ポジティブな空想と夢見がちな目標設定を行うだけで満足してしまう人も多いのではないでしょうか。その夢や目標を現実に達成するべく、目標達成のための一つの思考法として、アメリカの心理学者ガブリエル・エッティンゲン博士のWOOPの法則というものがあります。
目次(Contents)
WOOPとはなにか
WOOPとは、Wish(希望と期待)、Outcome(得られる結果)、Obstacle(過程にある障害)、Plan(計画)の頭文字をとったもの。夢や目標を設定して終わりにするのではなく、もっと踏み込んで行動や障害を具体的に突き詰めて考えることで実現を目指す現実的なアプローチです。
Wish 希望と期待
自分が何を望んでいるのかを詳細に明確化します。現実的に達成可能かつ、周囲の人を巻き込む形(誰かが喜んでくれる)ような達成しやすい目標だと尚良いです。
Outcome 最善の結果
目標が叶えられたときにどのような結果が得られるのかを明確にします。ご褒美や報酬をイメージしやすくすることでモチベーションに繋がります。今勉強を頑張ることで志望校に受かるかもしれない、この間食を我慢することでダイエットに成功し体型が魅力的になりモテにつながるかもしれない、といった自分を鼓舞する結果をたくさん考えてみます。
Obstacle 過程にある障害
最も重要なポイントで、目標に向かう過程で障害となる要因をリストアップします。ついテレビやネット、ゲームに長時間費やしてしまったり、気分の落ち込みや不安、睡眠不足、誰かから話しかけられて集中力が途切れることだったり、様々な自分の目標を遠ざけ、行動を妨げる要素を書き出してみます。
Plan 計画
この段階で事前に予測した障害をどう克服するか具体的な行動計画を考えます。睡眠をしっかり取ることや、スマホの通知を切る、運動習慣を身につける、ネットやスマホの使用時間の制限、環境を変化させる、普段接する情報に気を払うなどいろんな対策を考え出してみます。
人は考えただけでなんとなく満足してしまう生き物
人は自分に甘く、気分の波に流されたり日々の疲れの中でだんだんと目標達成に向けての行動をサボりがちな生き物です。目標を立てただけで、夢がかなった自分をイメージしただけで気分的に満足してしまい、現実の行動に落とし込めない人ほど効果的な方法です。

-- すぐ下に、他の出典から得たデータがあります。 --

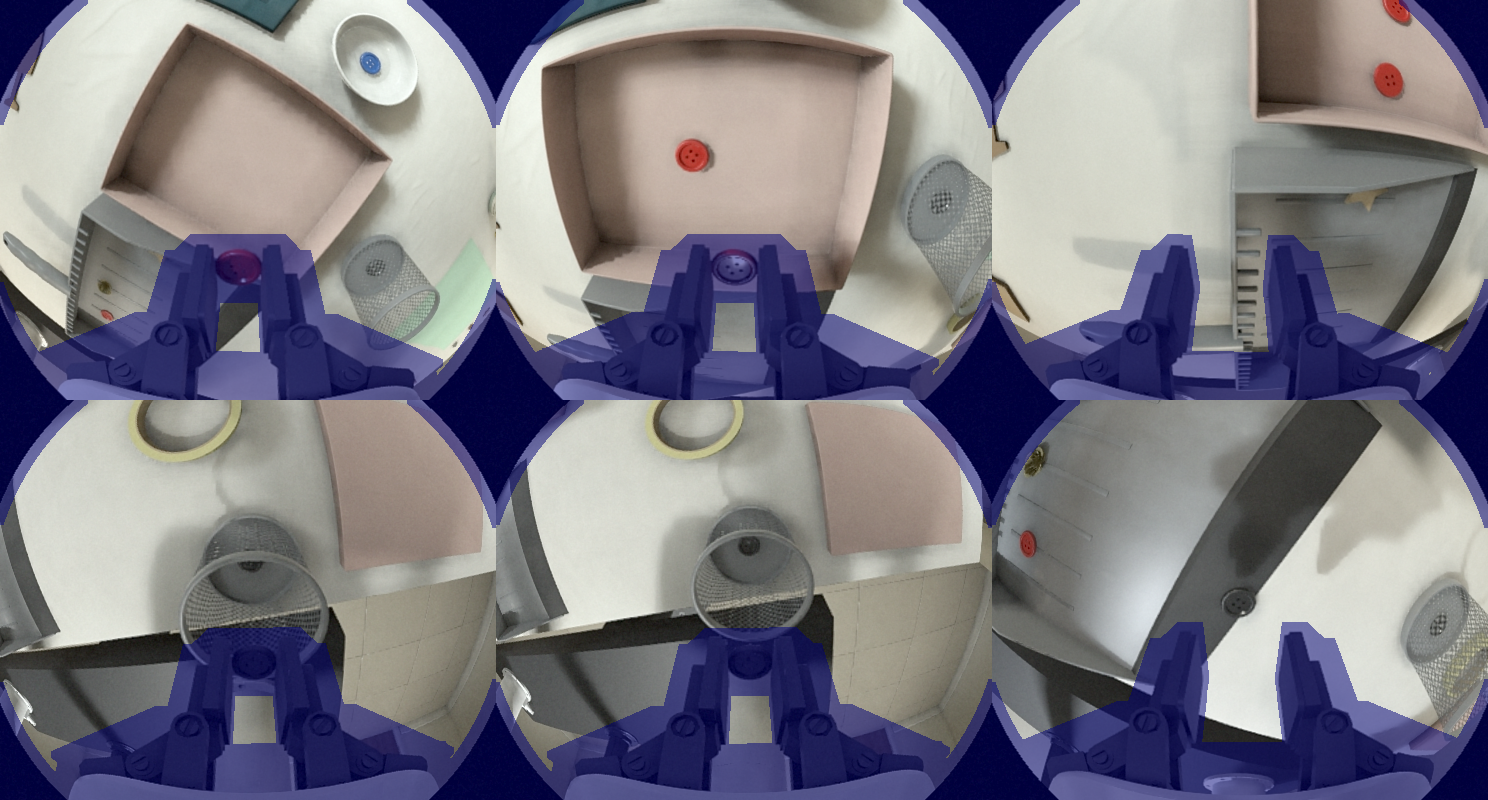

WOOPは心理学的に実証研究がなされた方法であり、有効性が高い方法です。特徴としては障害を予測し、それに対して冷静に現実に即した対策行動を考えるところにあるでしょう。
ついつい自分は何のためにこの行動をしているのか?と惰性に陥りそうなときでも結果を書き出すことで、その行動から得られるメリットを想起しやすくなりモチベーションも保てます。
WOOPの考え方は、自分がどんなときに困難を覚えるのか、目標によってもたらされる結果は何なのか?冷静に分析することで現実的な一歩前進のための良いアプローチと言えるでしょう。